Dalam bayangan Alex sekarang adalah Angel yang tergeletak berlumuran darah berhasil menggerakkan tangan Alex. Jangan Angel. Jangan sentuh miliknya! Air mata itu jatuh dengan sendirinya. Tidak berbekas karena terlalu cepat. Memuaskan seorang gay. Alex menjadi budak nafsu dari seorang Ferdy. Bersentuhan kulit, saling bertaut bibir dan mengeratkan pelukan satu sama lain.

Di otaknya, hanya ada malam ini. Karena Alex akan bunuh diri setelahnya. Ia seperti di penjara oleh seorang Ferdy. Seharusnya ia membunuh lelaki itu agar hidupnya tenang. Alex tidak bisa melakukannya, bahkan untuk memelintir tangan Fedry.

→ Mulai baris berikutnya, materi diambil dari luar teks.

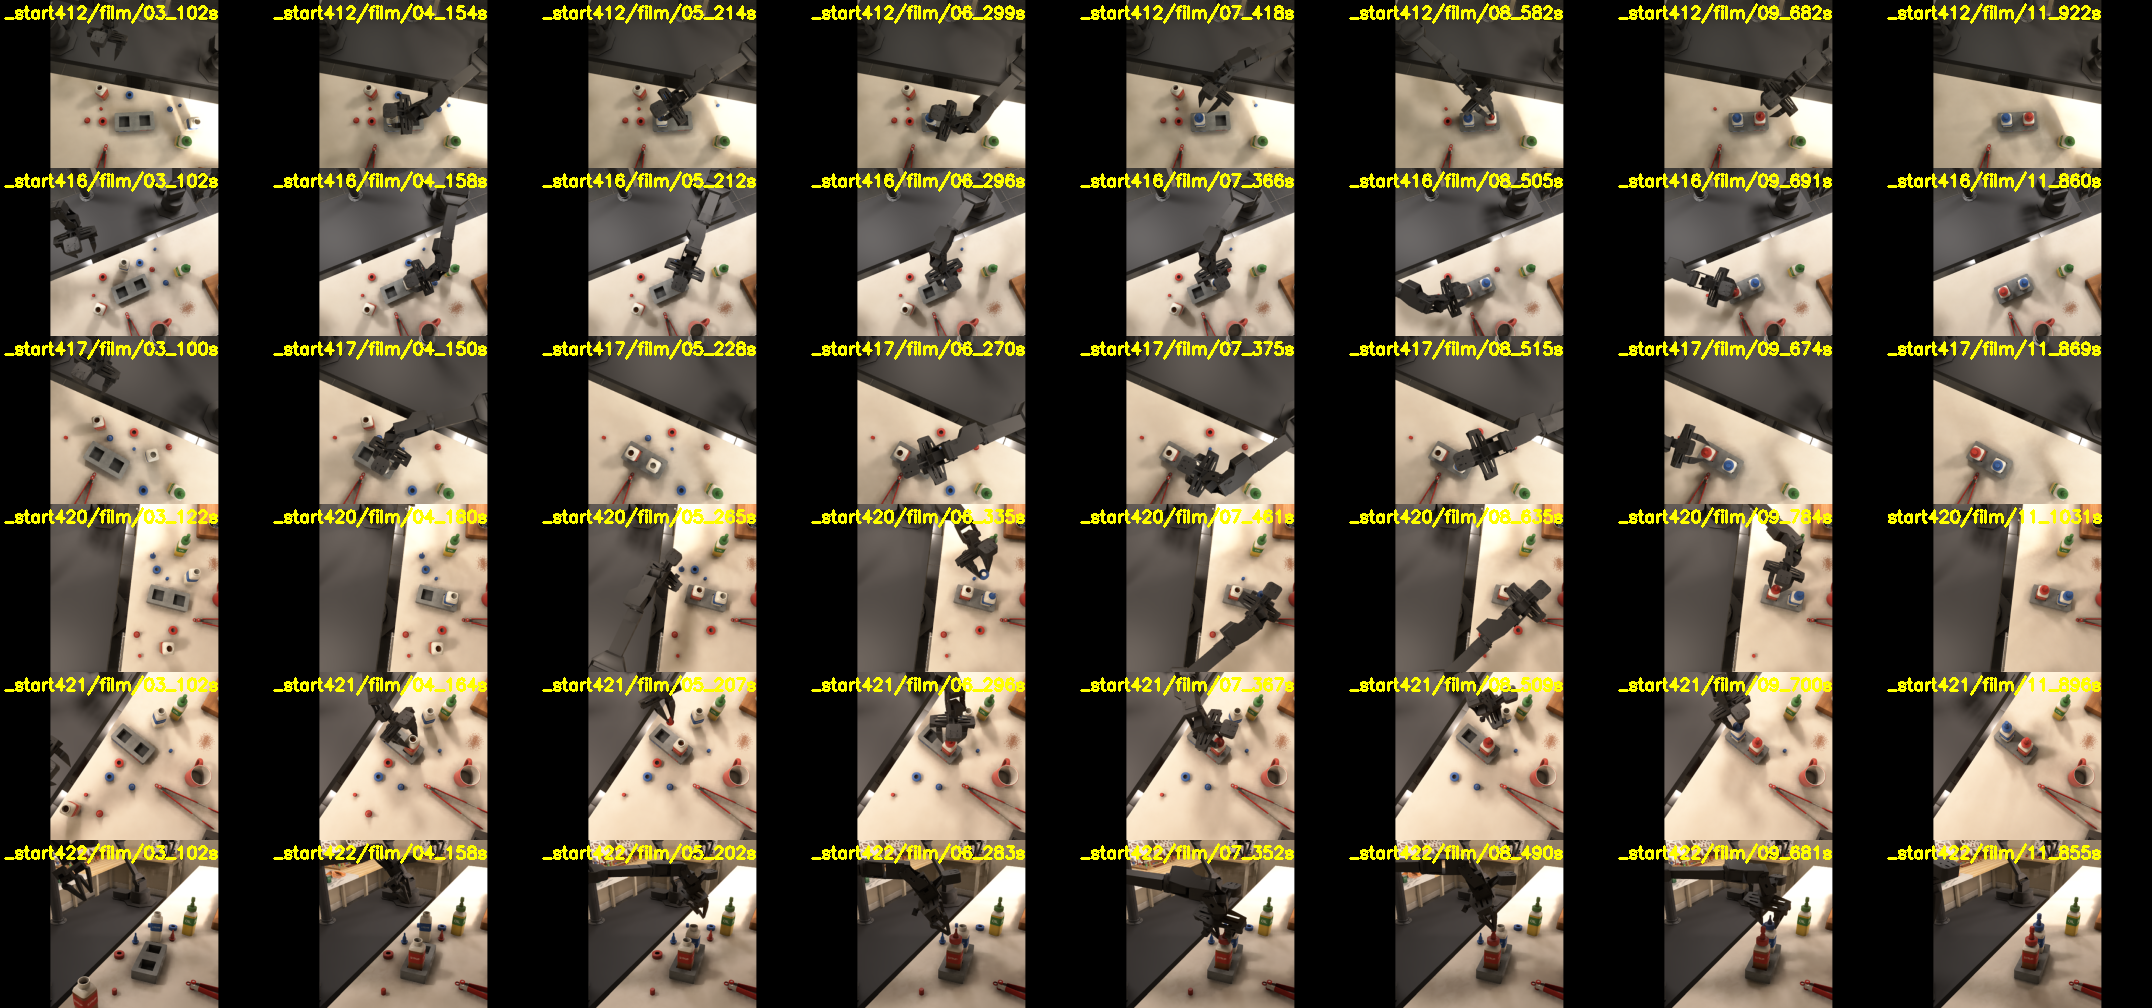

Semua karena Mamanya. Membuat Alex tidak bisa melukai seorang Ferdy. Mama tidak pernah berpikir jika Alex akan jauh lebih terluka hanya karena kalimat yang selalu terdengar di telinganya.

Ferdy memakai baju dan celananya kembali. Seperti di cas, ia terlihat berseri. Berbeda dengan Alex yang terbaring dengan pandangan kosong.

"Good nite, honey." Ferdy mencium kening Alex dan pergi dari sana.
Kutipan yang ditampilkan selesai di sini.